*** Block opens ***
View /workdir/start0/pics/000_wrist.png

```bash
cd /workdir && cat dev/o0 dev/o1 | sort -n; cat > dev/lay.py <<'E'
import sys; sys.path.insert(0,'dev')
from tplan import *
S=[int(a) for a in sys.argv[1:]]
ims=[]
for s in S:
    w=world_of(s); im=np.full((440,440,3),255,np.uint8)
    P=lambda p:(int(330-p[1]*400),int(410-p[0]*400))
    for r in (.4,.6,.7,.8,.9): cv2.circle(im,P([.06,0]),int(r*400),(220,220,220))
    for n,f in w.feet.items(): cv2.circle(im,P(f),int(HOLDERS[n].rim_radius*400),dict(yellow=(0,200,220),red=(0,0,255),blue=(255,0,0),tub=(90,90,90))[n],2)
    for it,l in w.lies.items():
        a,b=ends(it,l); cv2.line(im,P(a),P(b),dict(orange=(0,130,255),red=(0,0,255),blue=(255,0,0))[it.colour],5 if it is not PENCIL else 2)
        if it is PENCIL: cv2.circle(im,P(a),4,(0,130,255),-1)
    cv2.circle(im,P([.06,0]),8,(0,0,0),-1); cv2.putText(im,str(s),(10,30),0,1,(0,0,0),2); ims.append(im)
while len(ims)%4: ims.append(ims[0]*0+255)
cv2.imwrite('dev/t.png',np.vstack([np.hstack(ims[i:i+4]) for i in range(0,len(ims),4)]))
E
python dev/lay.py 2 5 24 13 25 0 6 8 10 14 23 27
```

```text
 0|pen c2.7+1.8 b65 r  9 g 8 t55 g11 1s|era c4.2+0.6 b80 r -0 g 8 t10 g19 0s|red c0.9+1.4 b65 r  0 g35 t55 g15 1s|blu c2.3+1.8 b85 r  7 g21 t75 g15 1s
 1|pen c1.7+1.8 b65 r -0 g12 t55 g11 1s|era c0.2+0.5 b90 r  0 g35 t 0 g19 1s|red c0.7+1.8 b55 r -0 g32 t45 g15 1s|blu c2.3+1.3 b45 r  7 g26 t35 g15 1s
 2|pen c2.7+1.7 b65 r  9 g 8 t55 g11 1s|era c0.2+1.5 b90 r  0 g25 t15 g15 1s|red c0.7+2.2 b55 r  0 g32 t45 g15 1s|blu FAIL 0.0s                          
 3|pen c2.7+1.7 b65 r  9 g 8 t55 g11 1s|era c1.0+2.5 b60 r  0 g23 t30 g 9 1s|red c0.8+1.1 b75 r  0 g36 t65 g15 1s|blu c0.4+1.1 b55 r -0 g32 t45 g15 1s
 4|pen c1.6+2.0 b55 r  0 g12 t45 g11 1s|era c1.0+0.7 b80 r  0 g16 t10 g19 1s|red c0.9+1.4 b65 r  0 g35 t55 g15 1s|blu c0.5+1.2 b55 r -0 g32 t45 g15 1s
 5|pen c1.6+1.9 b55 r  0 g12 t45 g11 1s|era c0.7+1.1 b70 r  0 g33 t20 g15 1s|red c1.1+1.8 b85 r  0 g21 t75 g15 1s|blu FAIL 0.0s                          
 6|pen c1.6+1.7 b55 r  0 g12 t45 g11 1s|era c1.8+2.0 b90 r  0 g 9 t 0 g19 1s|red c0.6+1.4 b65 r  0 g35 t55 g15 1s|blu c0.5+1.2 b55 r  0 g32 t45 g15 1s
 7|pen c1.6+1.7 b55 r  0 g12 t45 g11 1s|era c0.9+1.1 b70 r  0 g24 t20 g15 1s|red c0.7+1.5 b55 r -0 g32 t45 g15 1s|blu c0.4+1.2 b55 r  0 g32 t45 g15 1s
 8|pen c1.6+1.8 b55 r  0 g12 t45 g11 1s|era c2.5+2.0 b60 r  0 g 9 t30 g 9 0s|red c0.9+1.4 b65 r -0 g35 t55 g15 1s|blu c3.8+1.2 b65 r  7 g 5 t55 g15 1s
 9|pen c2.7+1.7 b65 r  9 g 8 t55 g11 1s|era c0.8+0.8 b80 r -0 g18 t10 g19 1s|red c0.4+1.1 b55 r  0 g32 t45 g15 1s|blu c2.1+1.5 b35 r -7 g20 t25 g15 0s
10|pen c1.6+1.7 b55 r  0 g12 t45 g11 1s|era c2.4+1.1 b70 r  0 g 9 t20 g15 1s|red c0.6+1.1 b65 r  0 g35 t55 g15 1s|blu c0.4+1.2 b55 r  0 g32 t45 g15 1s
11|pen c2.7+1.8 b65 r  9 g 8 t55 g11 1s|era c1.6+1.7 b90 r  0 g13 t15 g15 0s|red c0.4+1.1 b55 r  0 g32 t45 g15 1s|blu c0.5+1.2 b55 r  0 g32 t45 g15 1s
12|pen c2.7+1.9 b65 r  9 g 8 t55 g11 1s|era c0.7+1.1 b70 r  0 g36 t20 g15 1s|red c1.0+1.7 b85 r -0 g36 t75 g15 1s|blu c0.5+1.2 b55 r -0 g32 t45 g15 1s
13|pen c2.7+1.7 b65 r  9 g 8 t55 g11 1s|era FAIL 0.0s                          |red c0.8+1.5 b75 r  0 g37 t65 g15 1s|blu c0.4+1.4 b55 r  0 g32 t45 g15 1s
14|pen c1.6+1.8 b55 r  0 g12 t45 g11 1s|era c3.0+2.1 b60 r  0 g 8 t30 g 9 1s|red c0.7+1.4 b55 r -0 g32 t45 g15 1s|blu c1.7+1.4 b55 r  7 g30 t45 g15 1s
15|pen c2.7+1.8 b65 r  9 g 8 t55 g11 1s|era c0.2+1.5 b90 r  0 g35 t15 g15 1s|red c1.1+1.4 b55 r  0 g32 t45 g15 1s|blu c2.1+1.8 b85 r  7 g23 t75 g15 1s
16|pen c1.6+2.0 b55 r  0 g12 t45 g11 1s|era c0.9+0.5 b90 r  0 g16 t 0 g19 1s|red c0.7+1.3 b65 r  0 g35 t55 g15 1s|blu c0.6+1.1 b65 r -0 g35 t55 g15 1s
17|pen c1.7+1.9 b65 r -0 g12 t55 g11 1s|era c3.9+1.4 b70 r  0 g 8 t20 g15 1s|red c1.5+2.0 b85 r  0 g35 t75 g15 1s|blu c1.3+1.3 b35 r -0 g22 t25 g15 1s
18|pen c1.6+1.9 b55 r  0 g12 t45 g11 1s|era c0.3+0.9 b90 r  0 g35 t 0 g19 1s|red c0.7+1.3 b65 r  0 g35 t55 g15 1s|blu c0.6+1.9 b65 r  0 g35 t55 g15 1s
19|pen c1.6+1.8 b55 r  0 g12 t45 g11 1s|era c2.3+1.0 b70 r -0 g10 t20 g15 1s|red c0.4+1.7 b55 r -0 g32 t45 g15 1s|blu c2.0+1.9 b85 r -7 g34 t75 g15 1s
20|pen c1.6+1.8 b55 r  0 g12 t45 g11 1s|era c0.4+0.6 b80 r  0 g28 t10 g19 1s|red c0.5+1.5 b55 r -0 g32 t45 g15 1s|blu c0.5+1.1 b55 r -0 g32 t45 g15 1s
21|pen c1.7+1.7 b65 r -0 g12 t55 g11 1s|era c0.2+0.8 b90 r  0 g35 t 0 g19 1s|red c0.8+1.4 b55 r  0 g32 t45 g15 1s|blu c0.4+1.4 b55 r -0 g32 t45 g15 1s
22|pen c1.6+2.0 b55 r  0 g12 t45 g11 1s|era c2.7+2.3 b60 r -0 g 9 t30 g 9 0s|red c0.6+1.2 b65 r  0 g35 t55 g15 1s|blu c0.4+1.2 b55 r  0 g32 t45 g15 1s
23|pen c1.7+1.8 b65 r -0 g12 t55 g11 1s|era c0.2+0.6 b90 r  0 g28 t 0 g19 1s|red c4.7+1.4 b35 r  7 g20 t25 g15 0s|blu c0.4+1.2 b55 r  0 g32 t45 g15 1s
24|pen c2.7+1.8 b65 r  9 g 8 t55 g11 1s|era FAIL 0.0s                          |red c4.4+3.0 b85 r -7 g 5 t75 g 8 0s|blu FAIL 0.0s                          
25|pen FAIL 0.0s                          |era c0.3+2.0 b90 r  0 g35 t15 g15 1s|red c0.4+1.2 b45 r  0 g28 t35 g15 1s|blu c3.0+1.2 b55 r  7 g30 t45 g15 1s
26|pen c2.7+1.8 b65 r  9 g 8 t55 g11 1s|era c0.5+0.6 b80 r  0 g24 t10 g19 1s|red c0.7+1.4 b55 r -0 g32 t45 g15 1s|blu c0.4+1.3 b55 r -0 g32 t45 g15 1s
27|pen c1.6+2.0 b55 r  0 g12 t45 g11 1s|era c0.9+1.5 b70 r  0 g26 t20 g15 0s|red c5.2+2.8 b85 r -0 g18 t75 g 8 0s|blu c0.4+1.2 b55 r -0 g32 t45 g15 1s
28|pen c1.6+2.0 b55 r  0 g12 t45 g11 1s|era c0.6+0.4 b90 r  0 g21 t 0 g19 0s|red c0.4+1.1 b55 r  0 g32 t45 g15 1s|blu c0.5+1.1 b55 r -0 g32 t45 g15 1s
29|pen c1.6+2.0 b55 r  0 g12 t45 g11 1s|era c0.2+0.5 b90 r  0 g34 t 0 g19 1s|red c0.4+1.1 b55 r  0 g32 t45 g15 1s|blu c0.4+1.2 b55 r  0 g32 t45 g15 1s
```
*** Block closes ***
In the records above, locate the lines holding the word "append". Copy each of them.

    cv2.circle(im,P([.06,0]),8,(0,0,0),-1); cv2.putText(im,str(s),(10,30),0,1,(0,0,0),2); ims.append(im)
while len(ims)%4: ims.append(ims[0]*0+255)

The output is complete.